Question of the Day: "Why did we skip 7 and 8 with the divisibility rules?" "Is it true that we have more classwork and the other team has more homework?" "How do we calculate our grades when they are in fraction form?"

Agenda:

  1. Write the divisibility rules in journals
  2. Pepper 
  3. Review homework on divisibility by having students come to the board and other students give feedback on their work
  4. QSSQ 
  5. Notes on factors - basically it boils down to four things. The definition of factor, starting each number with the factors of one and itself, using the divisibility rules, and writing factors in pairs
  6. Estimation 180 the Stapler (at the start of the second class) 
  7. Assessment on factors
  8. Start the factors homework practice

Assessment: Factors independent practice, homework for tonight and from last night was assessed.

Glass Half-Full Take: What went well today was going over the homework. I targeted students that got problems wrong on the homework to come to the board and then called on people at random to answer what was wrong. It's a very typical routine from last year in my class, but was utilized to its highest potential for the first time today because students were answering the homework questions wrong at a frequently enough rate while still maintaining answers that were in the ballpark of where they needed to be.

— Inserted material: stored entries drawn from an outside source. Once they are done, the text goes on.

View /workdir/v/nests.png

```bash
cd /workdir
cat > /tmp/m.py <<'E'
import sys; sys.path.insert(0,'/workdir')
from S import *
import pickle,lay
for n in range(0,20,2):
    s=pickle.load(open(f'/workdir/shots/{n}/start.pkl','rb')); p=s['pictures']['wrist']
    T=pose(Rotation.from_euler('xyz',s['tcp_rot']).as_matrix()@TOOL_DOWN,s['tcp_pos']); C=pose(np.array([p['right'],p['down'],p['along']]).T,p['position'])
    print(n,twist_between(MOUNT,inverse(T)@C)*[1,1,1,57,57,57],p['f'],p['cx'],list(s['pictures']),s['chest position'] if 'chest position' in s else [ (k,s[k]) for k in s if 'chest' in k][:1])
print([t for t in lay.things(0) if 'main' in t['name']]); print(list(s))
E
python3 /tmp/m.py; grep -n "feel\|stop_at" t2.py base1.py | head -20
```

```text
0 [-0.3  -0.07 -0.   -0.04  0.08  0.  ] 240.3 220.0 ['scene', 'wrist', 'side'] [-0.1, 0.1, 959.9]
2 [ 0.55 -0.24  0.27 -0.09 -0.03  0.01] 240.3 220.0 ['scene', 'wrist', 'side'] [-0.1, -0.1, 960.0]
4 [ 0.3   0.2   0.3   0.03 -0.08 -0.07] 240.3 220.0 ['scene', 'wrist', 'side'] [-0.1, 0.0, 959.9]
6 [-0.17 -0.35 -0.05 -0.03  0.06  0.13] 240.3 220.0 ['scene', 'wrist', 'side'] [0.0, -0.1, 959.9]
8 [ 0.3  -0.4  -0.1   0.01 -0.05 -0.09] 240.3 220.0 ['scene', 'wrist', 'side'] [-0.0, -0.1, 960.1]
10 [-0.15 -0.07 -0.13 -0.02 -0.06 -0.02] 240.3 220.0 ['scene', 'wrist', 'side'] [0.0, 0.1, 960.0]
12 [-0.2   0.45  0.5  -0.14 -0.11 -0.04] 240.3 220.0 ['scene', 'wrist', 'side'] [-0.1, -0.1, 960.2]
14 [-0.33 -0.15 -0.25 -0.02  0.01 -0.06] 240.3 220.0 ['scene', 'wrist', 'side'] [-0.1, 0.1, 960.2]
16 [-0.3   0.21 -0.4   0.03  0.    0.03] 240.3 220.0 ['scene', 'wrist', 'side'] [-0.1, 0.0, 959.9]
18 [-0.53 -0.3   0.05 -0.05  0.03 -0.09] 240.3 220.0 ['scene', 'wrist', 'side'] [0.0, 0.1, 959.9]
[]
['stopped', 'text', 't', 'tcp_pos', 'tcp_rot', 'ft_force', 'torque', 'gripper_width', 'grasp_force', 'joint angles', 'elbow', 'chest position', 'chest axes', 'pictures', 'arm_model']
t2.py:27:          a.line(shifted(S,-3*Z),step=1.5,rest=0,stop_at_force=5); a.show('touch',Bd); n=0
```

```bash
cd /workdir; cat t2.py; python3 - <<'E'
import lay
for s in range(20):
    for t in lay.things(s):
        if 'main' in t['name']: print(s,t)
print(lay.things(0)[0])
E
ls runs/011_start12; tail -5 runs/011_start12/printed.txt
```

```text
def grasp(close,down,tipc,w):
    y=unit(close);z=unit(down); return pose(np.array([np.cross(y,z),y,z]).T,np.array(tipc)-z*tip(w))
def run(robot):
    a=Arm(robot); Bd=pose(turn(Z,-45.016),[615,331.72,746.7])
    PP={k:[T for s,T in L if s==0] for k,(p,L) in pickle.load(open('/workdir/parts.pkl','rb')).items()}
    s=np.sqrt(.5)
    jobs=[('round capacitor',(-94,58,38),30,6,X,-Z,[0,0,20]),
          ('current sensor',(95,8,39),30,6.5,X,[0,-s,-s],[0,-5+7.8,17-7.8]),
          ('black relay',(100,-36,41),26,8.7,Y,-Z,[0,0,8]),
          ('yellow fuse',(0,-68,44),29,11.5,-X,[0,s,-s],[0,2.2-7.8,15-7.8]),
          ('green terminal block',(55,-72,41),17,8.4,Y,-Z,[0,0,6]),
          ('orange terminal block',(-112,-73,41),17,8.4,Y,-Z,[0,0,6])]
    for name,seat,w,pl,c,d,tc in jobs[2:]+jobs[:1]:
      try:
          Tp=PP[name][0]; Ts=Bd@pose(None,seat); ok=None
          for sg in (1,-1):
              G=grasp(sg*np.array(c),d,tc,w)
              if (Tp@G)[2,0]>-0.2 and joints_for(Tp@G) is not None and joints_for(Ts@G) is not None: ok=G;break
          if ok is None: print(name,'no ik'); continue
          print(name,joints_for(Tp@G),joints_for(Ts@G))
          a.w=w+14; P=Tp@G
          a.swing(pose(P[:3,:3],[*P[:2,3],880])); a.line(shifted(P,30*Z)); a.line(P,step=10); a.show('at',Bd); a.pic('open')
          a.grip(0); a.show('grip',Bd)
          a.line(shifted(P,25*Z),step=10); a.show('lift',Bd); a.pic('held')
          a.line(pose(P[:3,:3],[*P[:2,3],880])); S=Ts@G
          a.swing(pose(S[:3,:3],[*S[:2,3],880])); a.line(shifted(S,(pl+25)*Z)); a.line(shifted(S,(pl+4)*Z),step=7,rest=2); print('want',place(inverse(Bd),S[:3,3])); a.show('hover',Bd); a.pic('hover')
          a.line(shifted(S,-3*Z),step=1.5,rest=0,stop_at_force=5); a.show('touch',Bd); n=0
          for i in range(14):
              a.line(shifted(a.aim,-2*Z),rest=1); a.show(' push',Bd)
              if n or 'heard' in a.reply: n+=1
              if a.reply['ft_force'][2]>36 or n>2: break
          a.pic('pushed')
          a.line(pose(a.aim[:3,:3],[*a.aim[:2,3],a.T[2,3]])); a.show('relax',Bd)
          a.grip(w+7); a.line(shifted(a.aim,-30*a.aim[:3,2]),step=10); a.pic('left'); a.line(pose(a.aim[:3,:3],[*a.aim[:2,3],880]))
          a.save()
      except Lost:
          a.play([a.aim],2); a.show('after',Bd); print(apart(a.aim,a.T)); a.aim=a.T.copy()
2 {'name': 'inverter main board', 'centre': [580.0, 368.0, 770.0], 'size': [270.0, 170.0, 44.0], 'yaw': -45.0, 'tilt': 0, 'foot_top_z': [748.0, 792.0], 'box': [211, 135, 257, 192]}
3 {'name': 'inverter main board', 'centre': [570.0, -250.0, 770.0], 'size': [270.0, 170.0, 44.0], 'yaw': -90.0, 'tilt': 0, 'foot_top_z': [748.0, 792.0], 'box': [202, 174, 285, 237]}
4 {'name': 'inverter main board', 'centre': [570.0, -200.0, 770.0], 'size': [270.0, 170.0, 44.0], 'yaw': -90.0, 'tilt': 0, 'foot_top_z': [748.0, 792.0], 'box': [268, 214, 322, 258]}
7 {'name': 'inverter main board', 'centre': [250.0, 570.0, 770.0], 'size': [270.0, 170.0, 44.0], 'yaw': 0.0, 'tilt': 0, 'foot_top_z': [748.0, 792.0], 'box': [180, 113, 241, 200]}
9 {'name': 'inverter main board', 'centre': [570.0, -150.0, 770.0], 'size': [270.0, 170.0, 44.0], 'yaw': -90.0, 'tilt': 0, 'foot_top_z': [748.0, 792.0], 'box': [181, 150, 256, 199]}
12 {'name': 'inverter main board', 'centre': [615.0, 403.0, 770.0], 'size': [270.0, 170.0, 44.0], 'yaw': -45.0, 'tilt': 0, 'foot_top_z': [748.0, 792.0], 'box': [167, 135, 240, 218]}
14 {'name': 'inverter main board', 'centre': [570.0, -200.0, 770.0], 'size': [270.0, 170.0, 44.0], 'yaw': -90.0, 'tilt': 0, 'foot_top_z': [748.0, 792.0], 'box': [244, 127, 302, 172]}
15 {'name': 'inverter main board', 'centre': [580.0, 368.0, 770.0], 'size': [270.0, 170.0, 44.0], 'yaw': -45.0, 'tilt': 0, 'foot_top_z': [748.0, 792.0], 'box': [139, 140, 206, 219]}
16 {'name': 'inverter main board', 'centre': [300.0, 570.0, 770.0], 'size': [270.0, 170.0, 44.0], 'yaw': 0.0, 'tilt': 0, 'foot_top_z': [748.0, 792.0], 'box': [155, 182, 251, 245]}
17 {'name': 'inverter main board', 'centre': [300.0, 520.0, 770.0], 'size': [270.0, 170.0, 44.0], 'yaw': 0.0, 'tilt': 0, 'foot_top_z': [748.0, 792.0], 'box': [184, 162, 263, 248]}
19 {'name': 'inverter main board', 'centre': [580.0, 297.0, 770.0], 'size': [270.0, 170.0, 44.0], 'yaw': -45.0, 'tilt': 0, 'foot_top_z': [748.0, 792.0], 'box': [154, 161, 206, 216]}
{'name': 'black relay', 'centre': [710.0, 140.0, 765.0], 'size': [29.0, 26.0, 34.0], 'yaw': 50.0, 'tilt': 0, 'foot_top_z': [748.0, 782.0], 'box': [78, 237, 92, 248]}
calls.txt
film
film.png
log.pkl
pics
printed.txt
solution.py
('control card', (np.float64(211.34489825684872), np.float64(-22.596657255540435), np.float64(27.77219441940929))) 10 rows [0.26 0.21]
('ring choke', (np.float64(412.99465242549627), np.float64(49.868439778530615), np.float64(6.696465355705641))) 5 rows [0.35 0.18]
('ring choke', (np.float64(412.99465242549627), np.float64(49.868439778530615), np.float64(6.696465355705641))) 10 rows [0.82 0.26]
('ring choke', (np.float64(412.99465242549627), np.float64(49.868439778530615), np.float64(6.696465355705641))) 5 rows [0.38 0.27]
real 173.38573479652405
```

Regrets: I did not have the opportunity to let students do Fabulous Factors as a more artistic part of the class because of time constraints. We will push it to Monday.

Homework: Factors practice

Link of the Day: NBA Math Hoops is right up my alley, but for an entire class I think that it would be hard to implement. Something to consider for smaller class sizes or even people being home schooled.

Day 10: Rules of Divisibility

6th Grade Math Standards: 6.NS. Fluently add, subtract, multiply, and divide multi-digit decimals using the standard algorithm for each operation.

Learning Objective: Multiply multi-digit factors to find a product.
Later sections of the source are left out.